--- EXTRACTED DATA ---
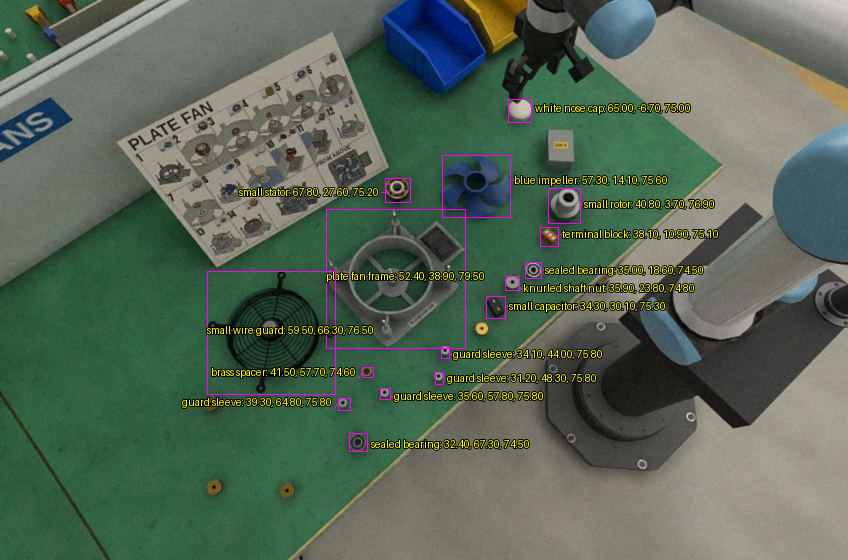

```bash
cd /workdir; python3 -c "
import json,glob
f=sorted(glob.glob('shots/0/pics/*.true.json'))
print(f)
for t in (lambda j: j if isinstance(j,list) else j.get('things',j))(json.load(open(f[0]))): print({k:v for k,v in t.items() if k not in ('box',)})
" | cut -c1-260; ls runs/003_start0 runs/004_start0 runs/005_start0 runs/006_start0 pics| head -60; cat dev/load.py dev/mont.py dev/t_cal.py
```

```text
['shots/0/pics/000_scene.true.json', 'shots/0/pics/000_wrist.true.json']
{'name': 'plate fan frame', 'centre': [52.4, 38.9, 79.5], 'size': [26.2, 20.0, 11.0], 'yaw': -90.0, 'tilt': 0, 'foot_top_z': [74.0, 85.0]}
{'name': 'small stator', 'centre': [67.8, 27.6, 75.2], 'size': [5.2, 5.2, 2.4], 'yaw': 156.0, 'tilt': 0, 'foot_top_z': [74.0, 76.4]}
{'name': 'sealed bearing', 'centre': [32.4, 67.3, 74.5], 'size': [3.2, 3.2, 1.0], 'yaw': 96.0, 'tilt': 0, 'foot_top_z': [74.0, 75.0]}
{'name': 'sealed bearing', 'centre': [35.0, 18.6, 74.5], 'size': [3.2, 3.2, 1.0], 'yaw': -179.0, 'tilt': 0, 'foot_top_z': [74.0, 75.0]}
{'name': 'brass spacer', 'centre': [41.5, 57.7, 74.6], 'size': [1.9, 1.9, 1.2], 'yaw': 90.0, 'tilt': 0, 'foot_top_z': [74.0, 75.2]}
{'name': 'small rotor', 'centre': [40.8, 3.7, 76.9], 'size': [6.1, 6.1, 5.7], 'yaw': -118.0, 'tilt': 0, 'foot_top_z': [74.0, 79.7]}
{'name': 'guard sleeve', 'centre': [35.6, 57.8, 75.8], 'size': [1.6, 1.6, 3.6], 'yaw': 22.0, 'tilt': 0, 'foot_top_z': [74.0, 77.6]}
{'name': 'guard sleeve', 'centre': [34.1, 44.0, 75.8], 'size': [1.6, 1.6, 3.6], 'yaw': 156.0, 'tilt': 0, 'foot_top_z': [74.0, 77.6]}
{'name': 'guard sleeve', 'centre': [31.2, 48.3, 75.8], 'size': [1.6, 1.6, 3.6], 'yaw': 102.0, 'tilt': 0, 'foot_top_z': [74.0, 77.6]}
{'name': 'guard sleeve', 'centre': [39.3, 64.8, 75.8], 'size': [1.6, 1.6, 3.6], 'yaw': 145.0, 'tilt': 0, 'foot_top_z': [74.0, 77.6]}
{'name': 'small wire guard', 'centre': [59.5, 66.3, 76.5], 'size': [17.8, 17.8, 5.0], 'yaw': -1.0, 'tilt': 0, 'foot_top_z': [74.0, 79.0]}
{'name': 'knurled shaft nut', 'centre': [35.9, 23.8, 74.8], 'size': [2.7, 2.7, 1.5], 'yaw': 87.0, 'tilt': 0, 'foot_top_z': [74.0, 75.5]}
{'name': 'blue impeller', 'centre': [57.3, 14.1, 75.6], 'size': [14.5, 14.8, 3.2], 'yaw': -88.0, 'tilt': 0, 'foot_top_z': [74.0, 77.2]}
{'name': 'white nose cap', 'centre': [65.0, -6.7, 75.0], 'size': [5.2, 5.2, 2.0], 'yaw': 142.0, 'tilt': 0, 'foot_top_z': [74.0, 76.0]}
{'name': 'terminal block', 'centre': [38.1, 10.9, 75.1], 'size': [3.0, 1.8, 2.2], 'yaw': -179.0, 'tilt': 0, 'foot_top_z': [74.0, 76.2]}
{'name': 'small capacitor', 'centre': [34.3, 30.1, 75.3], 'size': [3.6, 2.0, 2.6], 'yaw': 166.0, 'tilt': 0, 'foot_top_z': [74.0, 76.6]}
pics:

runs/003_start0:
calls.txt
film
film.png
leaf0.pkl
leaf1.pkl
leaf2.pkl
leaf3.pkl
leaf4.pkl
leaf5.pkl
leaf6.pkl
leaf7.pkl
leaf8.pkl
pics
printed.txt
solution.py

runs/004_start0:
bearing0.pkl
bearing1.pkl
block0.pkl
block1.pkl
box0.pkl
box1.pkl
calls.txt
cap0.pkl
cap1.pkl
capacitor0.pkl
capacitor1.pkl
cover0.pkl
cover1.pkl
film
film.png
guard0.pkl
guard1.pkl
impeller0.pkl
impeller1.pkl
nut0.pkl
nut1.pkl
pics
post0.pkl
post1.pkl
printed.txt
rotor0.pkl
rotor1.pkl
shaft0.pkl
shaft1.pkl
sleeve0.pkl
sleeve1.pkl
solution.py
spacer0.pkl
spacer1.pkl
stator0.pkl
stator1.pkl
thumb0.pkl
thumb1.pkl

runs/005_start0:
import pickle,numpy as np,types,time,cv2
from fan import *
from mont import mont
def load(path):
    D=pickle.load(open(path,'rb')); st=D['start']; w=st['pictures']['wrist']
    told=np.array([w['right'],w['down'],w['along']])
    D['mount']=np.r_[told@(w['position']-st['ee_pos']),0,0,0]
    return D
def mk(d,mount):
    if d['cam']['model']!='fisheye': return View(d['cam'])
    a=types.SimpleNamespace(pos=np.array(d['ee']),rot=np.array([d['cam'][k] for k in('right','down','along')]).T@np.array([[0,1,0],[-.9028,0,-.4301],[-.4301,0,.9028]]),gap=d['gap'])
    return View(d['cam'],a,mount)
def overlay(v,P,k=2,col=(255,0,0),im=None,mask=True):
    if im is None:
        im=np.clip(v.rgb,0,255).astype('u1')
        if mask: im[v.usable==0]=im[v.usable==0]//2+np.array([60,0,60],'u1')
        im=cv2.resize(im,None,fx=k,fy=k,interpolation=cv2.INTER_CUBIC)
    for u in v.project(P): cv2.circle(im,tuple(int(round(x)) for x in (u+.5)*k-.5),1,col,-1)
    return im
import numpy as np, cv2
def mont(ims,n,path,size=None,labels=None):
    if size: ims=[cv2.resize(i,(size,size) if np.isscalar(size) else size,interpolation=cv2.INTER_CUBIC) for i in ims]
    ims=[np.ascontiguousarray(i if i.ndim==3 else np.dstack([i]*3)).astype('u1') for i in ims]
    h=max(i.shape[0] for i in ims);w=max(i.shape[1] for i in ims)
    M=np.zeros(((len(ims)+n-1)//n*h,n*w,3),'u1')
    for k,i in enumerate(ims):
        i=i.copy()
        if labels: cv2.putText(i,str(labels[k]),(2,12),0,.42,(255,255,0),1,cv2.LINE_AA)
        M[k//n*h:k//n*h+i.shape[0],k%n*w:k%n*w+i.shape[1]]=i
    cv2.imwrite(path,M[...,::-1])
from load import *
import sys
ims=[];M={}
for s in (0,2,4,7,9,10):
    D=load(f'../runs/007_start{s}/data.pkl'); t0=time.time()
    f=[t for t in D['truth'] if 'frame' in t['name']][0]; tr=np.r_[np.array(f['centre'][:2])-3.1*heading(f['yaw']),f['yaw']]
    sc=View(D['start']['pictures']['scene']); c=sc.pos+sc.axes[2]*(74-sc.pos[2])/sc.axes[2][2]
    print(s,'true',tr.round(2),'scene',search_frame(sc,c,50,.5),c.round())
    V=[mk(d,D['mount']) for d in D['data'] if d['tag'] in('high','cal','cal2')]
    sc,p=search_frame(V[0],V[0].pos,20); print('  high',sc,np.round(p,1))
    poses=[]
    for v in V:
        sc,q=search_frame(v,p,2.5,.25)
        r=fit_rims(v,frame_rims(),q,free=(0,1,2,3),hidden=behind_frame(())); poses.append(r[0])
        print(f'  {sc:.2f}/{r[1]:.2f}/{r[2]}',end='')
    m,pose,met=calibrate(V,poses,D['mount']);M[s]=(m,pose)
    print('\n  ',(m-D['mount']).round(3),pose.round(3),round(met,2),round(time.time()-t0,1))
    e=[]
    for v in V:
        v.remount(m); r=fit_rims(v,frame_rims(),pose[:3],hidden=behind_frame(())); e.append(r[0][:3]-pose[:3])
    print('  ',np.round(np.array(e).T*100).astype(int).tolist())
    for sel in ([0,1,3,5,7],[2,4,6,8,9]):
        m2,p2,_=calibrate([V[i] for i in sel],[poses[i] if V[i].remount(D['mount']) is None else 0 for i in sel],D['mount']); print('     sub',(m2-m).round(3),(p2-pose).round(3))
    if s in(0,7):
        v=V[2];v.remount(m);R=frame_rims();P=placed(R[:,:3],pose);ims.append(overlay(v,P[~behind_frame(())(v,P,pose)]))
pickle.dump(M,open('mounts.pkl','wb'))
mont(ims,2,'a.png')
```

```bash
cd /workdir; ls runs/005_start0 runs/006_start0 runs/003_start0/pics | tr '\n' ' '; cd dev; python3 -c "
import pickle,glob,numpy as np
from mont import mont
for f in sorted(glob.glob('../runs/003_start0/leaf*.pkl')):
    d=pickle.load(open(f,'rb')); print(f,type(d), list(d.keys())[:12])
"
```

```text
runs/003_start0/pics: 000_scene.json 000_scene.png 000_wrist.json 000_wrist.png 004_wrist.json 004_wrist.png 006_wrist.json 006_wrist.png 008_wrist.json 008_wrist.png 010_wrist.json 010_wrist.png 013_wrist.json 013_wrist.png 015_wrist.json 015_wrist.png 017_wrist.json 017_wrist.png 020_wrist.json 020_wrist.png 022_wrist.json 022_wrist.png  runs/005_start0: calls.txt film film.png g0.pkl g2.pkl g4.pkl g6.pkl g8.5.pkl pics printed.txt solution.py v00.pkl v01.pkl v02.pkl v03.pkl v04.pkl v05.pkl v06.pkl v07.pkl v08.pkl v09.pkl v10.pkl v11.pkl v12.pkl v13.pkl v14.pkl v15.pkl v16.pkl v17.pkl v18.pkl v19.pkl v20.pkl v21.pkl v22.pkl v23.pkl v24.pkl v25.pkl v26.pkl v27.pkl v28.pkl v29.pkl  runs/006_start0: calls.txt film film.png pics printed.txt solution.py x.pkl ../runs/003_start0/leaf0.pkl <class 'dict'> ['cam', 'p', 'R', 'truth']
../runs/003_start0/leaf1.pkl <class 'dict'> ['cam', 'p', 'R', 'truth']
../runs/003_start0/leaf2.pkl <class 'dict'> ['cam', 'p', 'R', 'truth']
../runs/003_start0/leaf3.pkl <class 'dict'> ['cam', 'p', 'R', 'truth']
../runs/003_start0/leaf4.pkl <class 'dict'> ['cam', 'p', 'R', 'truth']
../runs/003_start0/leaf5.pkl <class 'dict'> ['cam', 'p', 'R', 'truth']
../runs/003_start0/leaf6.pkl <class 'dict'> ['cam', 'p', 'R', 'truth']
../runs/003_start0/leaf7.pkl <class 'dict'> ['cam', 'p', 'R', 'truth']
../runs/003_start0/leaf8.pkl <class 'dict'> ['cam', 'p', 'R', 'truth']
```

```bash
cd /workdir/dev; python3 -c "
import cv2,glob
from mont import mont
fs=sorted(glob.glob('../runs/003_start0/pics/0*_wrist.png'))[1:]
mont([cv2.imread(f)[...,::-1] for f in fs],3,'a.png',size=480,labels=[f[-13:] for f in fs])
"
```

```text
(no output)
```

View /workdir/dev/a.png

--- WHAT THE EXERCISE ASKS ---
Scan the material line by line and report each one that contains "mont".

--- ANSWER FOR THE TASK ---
" | cut -c1-260; ls runs/003_start0 runs/004_start0 runs/005_start0 runs/006_start0 pics| head -60; cat dev/load.py dev/mont.py dev/t_cal.py
from mont import mont
def mont(ims,n,path,size=None,labels=None):
mont(ims,2,'a.png')
from mont import mont
from mont import mont
mont([cv2.imread(f)[...,::-1] for f in fs],3,'a.png',size=480,labels=[f[-13:] for f in fs])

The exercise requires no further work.